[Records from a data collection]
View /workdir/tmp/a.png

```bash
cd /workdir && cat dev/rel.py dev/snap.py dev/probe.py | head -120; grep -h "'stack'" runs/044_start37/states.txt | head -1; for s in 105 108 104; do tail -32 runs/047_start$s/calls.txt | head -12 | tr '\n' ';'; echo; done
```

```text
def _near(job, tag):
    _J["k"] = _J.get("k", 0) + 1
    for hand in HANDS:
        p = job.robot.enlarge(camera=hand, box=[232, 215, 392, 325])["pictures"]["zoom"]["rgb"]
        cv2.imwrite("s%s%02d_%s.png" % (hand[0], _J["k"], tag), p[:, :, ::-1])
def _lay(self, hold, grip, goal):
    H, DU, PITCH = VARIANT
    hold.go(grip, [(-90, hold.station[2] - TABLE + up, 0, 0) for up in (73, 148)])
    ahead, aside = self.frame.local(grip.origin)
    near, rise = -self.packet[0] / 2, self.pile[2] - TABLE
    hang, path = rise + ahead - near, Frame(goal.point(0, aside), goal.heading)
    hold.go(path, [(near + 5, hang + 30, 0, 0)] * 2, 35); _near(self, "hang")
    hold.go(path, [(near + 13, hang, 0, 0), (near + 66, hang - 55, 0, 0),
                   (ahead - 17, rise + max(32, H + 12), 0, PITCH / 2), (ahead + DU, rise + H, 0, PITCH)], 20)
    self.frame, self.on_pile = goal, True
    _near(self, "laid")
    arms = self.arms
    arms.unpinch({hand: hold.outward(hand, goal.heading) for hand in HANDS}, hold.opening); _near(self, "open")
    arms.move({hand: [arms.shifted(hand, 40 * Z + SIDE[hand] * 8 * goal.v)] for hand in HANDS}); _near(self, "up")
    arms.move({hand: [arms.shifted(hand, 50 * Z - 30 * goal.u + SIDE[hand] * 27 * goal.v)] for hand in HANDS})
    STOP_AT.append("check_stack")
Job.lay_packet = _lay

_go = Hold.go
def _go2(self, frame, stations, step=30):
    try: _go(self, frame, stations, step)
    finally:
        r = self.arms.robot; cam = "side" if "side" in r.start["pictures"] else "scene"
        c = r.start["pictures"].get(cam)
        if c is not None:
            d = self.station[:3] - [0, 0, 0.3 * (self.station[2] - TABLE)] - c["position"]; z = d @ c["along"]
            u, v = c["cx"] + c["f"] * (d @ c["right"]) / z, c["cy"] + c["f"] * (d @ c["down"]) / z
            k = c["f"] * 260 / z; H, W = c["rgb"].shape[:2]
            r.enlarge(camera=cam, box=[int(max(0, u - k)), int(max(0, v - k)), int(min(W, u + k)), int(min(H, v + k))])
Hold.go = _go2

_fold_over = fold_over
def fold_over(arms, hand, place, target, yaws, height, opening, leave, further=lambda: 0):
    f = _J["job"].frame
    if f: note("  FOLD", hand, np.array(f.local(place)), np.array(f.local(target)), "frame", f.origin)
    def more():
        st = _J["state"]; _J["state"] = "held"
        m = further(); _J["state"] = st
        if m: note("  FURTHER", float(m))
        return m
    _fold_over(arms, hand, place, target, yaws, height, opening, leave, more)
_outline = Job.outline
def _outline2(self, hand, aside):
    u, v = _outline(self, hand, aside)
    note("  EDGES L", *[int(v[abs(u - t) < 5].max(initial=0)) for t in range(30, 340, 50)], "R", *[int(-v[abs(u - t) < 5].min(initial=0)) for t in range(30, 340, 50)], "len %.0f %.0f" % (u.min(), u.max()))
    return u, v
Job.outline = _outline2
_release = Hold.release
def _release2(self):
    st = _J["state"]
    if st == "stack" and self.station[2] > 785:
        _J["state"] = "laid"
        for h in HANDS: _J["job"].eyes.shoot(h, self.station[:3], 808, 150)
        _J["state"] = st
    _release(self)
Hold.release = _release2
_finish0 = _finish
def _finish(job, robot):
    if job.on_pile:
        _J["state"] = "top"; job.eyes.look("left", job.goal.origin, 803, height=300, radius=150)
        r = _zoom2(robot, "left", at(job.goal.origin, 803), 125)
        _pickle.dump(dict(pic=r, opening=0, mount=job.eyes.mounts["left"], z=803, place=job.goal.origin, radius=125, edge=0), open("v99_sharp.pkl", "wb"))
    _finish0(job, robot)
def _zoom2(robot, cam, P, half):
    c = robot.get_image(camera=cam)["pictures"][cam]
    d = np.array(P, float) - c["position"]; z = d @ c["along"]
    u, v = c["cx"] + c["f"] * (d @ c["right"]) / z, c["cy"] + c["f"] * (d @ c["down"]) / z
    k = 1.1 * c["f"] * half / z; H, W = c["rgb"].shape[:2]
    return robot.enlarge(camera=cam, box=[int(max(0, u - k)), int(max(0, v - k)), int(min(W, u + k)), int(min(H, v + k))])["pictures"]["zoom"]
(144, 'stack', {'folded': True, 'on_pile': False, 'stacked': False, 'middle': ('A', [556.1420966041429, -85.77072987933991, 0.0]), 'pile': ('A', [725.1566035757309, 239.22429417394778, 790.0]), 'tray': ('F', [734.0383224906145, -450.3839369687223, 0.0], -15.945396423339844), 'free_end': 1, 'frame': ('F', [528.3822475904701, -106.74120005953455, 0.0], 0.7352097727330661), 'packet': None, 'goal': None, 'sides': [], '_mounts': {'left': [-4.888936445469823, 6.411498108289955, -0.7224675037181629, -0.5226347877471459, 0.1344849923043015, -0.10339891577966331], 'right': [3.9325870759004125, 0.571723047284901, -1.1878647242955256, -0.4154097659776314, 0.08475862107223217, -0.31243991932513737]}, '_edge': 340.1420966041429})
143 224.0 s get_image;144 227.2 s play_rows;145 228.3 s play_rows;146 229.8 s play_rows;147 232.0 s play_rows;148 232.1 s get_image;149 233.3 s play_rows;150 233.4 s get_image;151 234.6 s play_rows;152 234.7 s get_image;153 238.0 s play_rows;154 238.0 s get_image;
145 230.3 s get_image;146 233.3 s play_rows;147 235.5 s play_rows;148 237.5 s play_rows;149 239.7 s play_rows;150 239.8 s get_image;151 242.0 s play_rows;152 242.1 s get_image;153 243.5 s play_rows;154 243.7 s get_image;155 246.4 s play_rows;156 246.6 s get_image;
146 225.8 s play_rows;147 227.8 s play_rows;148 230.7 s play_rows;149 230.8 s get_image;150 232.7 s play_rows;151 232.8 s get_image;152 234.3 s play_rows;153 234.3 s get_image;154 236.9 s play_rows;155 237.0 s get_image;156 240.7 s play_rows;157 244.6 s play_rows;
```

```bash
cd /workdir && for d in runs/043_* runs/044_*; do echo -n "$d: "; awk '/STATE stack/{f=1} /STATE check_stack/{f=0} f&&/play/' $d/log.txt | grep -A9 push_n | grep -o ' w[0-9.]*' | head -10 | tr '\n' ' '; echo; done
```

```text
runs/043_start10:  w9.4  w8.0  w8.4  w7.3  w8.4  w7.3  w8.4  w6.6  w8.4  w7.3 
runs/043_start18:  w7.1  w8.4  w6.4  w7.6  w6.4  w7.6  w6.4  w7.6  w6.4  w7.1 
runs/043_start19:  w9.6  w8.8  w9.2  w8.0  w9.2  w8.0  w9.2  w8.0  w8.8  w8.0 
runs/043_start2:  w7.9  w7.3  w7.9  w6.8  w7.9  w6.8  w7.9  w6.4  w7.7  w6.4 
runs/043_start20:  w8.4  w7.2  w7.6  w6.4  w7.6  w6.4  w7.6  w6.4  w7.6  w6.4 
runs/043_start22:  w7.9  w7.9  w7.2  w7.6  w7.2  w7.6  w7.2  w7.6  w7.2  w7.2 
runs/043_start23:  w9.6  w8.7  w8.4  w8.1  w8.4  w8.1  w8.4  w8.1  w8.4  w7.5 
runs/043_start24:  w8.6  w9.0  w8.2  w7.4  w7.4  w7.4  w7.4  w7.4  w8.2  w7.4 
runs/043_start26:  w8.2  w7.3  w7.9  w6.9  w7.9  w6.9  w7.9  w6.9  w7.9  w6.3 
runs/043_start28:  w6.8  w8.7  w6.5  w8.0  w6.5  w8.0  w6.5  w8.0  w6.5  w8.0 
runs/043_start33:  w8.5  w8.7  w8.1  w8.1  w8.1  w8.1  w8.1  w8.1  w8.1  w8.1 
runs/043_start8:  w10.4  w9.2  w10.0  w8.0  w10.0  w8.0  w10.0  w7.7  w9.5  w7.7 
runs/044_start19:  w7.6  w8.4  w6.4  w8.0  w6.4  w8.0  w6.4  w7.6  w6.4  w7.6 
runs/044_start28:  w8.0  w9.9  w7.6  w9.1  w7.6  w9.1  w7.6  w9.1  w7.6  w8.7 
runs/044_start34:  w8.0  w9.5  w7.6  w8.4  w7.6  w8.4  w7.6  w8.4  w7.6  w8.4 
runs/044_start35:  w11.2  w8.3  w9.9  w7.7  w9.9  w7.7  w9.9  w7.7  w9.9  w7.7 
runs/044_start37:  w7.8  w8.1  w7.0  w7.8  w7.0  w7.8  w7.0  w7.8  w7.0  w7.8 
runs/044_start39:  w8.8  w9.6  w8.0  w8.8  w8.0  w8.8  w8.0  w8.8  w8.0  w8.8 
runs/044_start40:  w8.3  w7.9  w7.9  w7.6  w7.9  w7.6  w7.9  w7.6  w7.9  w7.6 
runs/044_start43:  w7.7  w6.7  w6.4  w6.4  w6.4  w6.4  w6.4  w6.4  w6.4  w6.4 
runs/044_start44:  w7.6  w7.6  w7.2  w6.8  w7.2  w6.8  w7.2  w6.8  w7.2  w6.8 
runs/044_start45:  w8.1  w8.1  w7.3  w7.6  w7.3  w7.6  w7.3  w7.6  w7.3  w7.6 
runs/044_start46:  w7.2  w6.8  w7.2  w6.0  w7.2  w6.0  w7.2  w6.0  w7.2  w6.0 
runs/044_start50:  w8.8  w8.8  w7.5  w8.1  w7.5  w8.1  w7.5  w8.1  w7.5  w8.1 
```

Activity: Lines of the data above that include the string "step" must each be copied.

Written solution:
def _go2(self, frame, stations, step=30):
    try: _go(self, frame, stations, step)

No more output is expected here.